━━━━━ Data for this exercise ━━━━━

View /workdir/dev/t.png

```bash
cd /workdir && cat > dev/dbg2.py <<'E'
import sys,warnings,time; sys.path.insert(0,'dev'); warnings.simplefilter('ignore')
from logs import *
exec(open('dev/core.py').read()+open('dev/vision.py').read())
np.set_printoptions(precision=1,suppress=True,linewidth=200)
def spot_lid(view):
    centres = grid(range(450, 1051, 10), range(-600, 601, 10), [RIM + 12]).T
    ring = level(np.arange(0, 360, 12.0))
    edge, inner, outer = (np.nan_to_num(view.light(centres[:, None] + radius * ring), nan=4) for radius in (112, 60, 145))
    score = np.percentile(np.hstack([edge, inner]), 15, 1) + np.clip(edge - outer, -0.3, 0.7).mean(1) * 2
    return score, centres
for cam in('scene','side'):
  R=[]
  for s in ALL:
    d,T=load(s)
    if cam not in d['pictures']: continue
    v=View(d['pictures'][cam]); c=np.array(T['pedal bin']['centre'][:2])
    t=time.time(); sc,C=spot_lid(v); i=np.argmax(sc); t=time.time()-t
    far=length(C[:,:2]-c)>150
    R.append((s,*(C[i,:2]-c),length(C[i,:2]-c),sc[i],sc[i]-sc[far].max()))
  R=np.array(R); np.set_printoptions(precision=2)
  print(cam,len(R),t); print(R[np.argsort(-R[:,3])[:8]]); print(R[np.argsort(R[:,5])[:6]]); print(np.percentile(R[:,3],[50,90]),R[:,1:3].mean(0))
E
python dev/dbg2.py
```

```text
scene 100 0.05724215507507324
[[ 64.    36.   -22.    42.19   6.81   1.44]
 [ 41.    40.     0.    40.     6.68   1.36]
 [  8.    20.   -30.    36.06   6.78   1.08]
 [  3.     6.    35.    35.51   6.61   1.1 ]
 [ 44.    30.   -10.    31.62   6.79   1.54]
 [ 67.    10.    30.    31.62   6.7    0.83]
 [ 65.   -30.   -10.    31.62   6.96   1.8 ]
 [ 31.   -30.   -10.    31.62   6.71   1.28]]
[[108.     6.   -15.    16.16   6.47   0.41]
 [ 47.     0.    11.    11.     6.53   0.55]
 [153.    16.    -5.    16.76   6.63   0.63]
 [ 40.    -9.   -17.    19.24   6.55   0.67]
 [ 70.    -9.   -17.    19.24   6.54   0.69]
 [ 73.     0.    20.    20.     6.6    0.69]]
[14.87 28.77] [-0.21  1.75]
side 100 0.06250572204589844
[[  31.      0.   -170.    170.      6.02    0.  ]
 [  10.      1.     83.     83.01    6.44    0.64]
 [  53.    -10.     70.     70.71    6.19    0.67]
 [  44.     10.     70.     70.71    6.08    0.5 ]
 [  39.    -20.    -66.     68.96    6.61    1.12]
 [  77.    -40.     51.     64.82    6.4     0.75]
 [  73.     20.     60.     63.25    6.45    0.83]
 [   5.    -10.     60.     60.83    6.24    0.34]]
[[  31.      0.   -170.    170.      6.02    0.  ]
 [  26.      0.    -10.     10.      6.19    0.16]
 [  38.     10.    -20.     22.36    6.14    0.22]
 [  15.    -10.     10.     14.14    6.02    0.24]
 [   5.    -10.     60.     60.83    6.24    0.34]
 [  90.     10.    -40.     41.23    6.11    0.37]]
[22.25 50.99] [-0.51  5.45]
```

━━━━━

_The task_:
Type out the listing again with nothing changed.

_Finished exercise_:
View /workdir/dev/t.png

```bash
cd /workdir && cat > dev/dbg2.py <<'E'
import sys,warnings,time; sys.path.insert(0,'dev'); warnings.simplefilter('ignore')
from logs import *
exec(open('dev/core.py').read()+open('dev/vision.py').read())
np.set_printoptions(precision=1,suppress=True,linewidth=200)
def spot_lid(view):
    centres = grid(range(450, 1051, 10), range(-600, 601, 10), [RIM + 12]).T
    ring = level(np.arange(0, 360, 12.0))
    edge, inner, outer = (np.nan_to_num(view.light(centres[:, None] + radius * ring), nan=4) for radius in (112, 60, 145))
    score = np.percentile(np.hstack([edge, inner]), 15, 1) + np.clip(edge - outer, -0.3, 0.7).mean(1) * 2
    return score, centres
for cam in('scene','side'):
  R=[]
  for s in ALL:
    d,T=load(s)
    if cam not in d['pictures']: continue
    v=View(d['pictures'][cam]); c=np.array(T['pedal bin']['centre'][:2])
    t=time.time(); sc,C=spot_lid(v); i=np.argmax(sc); t=time.time()-t
    far=length(C[:,:2]-c)>150
    R.append((s,*(C[i,:2]-c),length(C[i,:2]-c),sc[i],sc[i]-sc[far].max()))
  R=np.array(R); np.set_printoptions(precision=2)
  print(cam,len(R),t); print(R[np.argsort(-R[:,3])[:8]]); print(R[np.argsort(R[:,5])[:6]]); print(np.percentile(R[:,3],[50,90]),R[:,1:3].mean(0))
E
python dev/dbg2.py
```

```text
scene 100 0.05724215507507324
[[ 64.    36.   -22.    42.19   6.81   1.44]
 [ 41.    40.     0.    40.     6.68   1.36]
 [  8.    20.   -30.    36.06   6.78   1.08]
 [  3.     6.    35.    35.51   6.61   1.1 ]
 [ 44.    30.   -10.    31.62   6.79   1.54]
 [ 67.    10.    30.    31.62   6.7    0.83]
 [ 65.   -30.   -10.    31.62   6.96   1.8 ]
 [ 31.   -30.   -10.    31.62   6.71   1.28]]
[[108.     6.   -15.    16.16   6.47   0.41]
 [ 47.     0.    11.    11.     6.53   0.55]
 [153.    16.    -5.    16.76   6.63   0.63]
 [ 40.    -9.   -17.    19.24   6.55   0.67]
 [ 70.    -9.   -17.    19.24   6.54   0.69]
 [ 73.     0.    20.    20.     6.6    0.69]]
[14.87 28.77] [-0.21  1.75]
side 100 0.06250572204589844
[[  31.      0.   -170.    170.      6.02    0.  ]
 [  10.      1.     83.     83.01    6.44    0.64]
 [  53.    -10.     70.     70.71    6.19    0.67]
 [  44.     10.     70.     70.71    6.08    0.5 ]
 [  39.    -20.    -66.     68.96    6.61    1.12]
 [  77.    -40.     51.     64.82    6.4     0.75]
 [  73.     20.     60.     63.25    6.45    0.83]
 [   5.    -10.     60.     60.83    6.24    0.34]]
[[  31.      0.   -170.    170.      6.02    0.  ]
 [  26.      0.    -10.     10.      6.19    0.16]
 [  38.     10.    -20.     22.36    6.14    0.22]
 [  15.    -10.     10.     14.14    6.02    0.24]
 [   5.    -10.     60.     60.83    6.24    0.34]
 [  90.     10.    -40.     41.23    6.11    0.37]]
[22.25 50.99] [-0.51  5.45]
```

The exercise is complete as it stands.